Red Ant Enterprises
- Trade name: Red Ant Enterprises Pty Ltd
- Industry: Video game
- Founded: 2001 Australia
- Defunct: August 23, 2011
- Fate: Dissolved
- Headquarters: Australia
- Website: http://www.red-ant.com.au/

= Red Ant Enterprises =

Australian video game, anime, home video and PC software distributor

Red Ant Enterprises Pty Ltd was an Australian owned video game, anime, home video and PC software distributor. Red Ant was the largest such company in the country, as well as the local distributor for over 30 publishers that are based overseas, including 505 Games and Oxygen Games and previously European subsidiaries of Japanese companies such as Capcom Europe and Rising Star Games before Red Ant went into receivership. The company was deregistered by ASIC on 23 August 2011.

Red Ant Enterprises partnered with Rialto Distribution to start their home entertainment division which features independent and/or less-known films. In 2008, Red Ant announced they acquired the license from Gainax to release Evangelion: 1.0 You Are (Not) Alone as their first move into the anime industry. Red Ant owned the licenses to Evangelion 1.0 and Oh! Edo Rocket, and secured the rights to Perfect Blue, which Madman Entertainment (Australia's largest Anime sub-licensee and distributor) lost in late 2008. Red Ant Enterprises only owned the rights to the Japanese subtitled versions of these titles.

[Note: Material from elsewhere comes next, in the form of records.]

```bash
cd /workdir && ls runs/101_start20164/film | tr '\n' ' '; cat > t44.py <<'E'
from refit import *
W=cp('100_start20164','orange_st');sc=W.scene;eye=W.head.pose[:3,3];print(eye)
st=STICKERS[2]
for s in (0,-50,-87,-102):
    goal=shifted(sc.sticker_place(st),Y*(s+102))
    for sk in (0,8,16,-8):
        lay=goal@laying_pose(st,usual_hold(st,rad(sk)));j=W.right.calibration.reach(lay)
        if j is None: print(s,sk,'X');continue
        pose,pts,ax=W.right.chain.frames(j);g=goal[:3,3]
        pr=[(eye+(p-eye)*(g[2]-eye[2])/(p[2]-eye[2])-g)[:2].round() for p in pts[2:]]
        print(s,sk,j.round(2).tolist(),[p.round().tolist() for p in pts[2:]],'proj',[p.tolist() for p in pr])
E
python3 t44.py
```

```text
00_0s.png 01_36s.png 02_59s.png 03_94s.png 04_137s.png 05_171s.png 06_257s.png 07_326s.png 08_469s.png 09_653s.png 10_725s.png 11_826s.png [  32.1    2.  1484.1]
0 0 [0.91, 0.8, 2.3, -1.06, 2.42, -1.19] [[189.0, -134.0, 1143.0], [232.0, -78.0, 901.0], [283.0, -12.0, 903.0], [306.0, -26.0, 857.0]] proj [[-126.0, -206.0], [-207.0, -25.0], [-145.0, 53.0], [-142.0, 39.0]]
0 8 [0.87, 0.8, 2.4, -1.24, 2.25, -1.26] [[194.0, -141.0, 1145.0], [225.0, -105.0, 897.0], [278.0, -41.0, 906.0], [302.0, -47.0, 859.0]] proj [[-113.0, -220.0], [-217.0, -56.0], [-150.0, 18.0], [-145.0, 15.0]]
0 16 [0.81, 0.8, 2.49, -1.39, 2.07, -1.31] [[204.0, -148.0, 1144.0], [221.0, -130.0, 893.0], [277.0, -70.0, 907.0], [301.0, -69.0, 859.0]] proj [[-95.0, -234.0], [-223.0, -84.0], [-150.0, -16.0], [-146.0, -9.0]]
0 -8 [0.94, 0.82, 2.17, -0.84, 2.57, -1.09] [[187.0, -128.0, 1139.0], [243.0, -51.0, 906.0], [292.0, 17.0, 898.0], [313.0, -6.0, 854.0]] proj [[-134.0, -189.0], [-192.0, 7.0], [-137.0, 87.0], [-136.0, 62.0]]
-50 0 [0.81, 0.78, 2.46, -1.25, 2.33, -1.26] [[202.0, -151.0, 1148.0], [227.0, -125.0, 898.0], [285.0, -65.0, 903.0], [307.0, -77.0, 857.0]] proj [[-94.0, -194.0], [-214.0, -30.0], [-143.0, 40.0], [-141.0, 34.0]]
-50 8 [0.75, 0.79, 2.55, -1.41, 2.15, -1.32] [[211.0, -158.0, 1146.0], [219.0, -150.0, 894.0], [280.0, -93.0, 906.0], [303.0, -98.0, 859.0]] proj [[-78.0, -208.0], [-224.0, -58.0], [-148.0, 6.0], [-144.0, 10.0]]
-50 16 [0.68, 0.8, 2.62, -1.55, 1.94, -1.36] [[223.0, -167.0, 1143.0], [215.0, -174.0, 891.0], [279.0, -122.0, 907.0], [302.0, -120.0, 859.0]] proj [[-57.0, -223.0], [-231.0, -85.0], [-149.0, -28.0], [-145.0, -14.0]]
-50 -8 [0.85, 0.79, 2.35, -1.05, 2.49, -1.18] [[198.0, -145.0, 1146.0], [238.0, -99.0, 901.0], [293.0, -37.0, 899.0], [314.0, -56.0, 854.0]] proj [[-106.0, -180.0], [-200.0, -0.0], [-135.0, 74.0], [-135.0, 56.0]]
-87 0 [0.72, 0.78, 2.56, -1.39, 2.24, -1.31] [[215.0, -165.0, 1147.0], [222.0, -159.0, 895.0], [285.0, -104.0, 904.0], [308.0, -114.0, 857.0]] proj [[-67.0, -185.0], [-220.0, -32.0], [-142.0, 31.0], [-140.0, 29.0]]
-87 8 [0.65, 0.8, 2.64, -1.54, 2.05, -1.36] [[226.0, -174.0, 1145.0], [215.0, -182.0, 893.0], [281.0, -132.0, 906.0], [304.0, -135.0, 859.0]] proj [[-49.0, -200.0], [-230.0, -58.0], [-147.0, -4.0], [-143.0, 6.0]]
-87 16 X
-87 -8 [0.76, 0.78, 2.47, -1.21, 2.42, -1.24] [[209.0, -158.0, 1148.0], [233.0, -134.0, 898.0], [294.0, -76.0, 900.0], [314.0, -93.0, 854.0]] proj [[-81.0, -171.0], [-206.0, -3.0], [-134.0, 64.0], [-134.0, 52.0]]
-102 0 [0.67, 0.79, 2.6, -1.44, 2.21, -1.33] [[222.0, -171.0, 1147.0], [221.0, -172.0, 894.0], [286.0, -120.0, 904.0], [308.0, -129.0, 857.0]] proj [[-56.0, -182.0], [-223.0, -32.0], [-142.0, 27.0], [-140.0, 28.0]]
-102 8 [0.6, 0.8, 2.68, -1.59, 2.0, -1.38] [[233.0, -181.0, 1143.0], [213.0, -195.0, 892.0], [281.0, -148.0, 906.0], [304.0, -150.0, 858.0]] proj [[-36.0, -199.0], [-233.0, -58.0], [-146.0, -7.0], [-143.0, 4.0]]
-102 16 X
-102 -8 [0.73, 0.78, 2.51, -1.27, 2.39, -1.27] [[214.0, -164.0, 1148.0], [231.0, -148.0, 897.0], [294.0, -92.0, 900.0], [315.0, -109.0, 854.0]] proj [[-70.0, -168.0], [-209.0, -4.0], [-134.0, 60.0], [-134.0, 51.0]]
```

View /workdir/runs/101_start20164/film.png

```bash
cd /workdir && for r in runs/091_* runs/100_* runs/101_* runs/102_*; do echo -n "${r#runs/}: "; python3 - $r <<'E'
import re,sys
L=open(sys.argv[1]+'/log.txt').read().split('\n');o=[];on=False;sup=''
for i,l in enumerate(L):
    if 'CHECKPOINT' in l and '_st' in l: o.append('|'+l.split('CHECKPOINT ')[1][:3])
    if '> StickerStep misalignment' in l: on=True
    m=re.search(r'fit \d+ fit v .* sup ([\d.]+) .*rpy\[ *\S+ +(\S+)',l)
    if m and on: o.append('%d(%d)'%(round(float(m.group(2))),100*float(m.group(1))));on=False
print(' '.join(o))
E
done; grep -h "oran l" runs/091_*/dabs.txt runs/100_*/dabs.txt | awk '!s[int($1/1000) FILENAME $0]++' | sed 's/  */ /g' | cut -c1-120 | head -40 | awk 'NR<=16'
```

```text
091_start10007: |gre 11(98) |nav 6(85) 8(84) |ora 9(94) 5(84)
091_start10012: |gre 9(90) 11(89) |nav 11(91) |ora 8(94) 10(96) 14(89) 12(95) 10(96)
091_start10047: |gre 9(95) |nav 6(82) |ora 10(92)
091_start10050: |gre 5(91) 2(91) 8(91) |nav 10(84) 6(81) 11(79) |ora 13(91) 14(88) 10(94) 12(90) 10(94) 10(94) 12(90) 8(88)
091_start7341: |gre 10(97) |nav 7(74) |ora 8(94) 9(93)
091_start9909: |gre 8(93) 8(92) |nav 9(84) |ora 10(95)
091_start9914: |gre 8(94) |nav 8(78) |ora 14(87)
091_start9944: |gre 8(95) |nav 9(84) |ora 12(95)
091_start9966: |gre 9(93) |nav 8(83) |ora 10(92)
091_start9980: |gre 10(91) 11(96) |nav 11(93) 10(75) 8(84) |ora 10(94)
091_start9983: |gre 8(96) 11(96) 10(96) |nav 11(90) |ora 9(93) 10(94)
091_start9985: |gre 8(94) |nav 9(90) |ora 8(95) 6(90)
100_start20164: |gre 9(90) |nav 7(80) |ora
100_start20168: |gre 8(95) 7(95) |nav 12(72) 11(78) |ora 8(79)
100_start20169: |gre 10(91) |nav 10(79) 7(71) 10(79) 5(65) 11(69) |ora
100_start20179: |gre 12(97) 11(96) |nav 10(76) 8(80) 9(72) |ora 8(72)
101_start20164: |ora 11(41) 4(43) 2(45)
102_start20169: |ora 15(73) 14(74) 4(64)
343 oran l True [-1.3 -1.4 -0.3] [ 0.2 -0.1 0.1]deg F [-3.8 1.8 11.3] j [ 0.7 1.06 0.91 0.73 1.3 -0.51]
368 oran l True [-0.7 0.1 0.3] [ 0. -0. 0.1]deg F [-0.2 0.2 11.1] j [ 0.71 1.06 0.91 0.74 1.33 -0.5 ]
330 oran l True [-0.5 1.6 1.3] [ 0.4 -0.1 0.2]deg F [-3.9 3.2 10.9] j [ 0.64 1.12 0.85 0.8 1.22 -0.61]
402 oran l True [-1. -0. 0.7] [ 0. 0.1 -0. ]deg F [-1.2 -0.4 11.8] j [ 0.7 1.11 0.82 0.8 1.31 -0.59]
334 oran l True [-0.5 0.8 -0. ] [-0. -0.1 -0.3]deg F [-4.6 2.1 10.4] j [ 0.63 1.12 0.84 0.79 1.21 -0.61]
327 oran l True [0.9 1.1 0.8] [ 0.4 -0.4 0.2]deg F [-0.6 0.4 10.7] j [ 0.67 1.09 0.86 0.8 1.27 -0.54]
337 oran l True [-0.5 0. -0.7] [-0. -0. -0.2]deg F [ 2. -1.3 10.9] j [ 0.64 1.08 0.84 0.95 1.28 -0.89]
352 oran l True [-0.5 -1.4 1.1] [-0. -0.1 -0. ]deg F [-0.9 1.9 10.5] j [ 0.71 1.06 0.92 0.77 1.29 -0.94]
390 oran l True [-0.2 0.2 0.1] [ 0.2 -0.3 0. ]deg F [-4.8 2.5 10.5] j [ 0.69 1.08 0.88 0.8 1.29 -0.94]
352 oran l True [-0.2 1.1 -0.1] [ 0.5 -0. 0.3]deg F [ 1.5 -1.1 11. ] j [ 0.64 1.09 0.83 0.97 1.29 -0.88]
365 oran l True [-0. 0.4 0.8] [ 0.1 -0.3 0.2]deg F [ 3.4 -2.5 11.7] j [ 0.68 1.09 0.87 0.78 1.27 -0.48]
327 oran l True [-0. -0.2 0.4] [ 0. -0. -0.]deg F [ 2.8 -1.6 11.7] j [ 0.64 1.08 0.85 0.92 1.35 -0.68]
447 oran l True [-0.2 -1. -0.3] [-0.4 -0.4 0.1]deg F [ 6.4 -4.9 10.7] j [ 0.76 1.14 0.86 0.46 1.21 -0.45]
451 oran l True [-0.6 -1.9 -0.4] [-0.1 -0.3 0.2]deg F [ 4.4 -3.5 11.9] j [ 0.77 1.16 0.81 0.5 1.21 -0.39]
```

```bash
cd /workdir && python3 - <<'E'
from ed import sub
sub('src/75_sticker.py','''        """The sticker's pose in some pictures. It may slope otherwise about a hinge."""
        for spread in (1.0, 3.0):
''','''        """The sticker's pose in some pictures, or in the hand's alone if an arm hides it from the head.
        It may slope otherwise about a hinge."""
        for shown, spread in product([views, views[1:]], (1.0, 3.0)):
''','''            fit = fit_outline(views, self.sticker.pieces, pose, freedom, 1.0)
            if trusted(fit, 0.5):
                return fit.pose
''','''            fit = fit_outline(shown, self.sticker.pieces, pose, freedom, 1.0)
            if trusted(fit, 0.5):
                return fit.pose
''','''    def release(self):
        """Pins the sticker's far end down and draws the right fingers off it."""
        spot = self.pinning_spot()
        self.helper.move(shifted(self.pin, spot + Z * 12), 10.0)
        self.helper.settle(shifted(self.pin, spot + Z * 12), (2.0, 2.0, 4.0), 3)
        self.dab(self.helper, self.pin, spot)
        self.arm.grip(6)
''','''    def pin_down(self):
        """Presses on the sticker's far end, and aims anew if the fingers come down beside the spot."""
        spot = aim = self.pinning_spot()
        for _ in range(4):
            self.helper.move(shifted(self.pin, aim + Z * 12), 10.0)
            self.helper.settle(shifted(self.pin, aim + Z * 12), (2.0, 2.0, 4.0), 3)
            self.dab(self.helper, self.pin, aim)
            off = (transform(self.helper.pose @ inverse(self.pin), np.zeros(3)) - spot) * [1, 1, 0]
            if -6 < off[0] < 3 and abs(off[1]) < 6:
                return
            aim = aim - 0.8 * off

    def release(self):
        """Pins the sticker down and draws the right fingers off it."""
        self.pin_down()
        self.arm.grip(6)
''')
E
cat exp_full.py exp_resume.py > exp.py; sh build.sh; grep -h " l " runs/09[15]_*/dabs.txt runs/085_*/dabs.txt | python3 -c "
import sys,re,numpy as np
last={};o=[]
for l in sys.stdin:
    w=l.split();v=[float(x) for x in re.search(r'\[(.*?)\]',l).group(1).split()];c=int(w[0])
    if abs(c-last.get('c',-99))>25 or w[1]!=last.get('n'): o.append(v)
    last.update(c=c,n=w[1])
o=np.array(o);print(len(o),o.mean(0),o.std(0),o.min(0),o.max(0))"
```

Red Ant Enterprises had announced a new distribution deal with Konami of Europe, whose products were then distributed in Australia and New Zealand by Atari Australia. The deal was to come into effect early in 2009, but since Red Ant went into administration, Konami of Europe decided to return to Atari.

==Receivership==
On 21 January 2009, Red Ant announced that the company had gone into receivership. This affects all their distribution deals with Red Ant having done deals with European subsidiaries of Midway, Konami and Capcom. Konami immediately reacted with KOE President Kunio Neo breaking their deal with Red Ant Enterprises and staying with Atari Australia Pty. Ltd. On 11 February 2009, Capcom Europe returned to their previous distributor THQ Asia Pacific. Rising Star Games has assured Australian retailers that Red Ant Enterprises' collapse has not affected the sale of their products in Australia. Rising Star Games had signed with AFA Interactive in August 2008 with Red Ant Enterprises distributing games submitted to the OFLC on behalf of Rising Star Games before then. All remaining Rising Star assets at Red Ant are being moved over to AFA, with Nintendo Australia having all distribution rights to the Harvest Moon series on all Nintendo systems and use the Rising Star Games version.

This event also affects all home entertainment licenses held by Red Ant Enterprises. Red Ant Enterprises partnered with Rialto Distribution when Red Ant ventured into home entertainment. Most likely all licenses held by the company will be sold by receivers Deloitte to try to pay as much back to the creditors as possible. The 3 anime licenses, Perfect Blue (Previously held by Madman Entertainment under license from Manga Entertainment) was given to Siren Visual, Evangelion: 1.0 You Are (Not) Alone was given to Madman Entertainment, and Oh! Edo Rocket hasn't been relicensed as of 2014.

On 14 April 2009, European publishers 505 Games, Black Bean, N3V Pulblishing and System 3 went to Gold Coast based distributor, All Interactive Distribution. Bethesda Softworks subsequently also went to All Interactive Entertainment to handle distribution for their titles.

The company was deregistered by ASIC on 23 August 2011.

Within a month of the company's announcement of receivership, the former owner of Red Ant Enterprises, Julian White, was able to create a licensing consultancy agency by the name of Tuff Kat. The agency brought former Red Ant client 505 games. In October 2009, the Red Ant's Report As To Affairs revealed that over $2,000,000 had been loaned to subsidiaries and trust funds all owned by Julian White.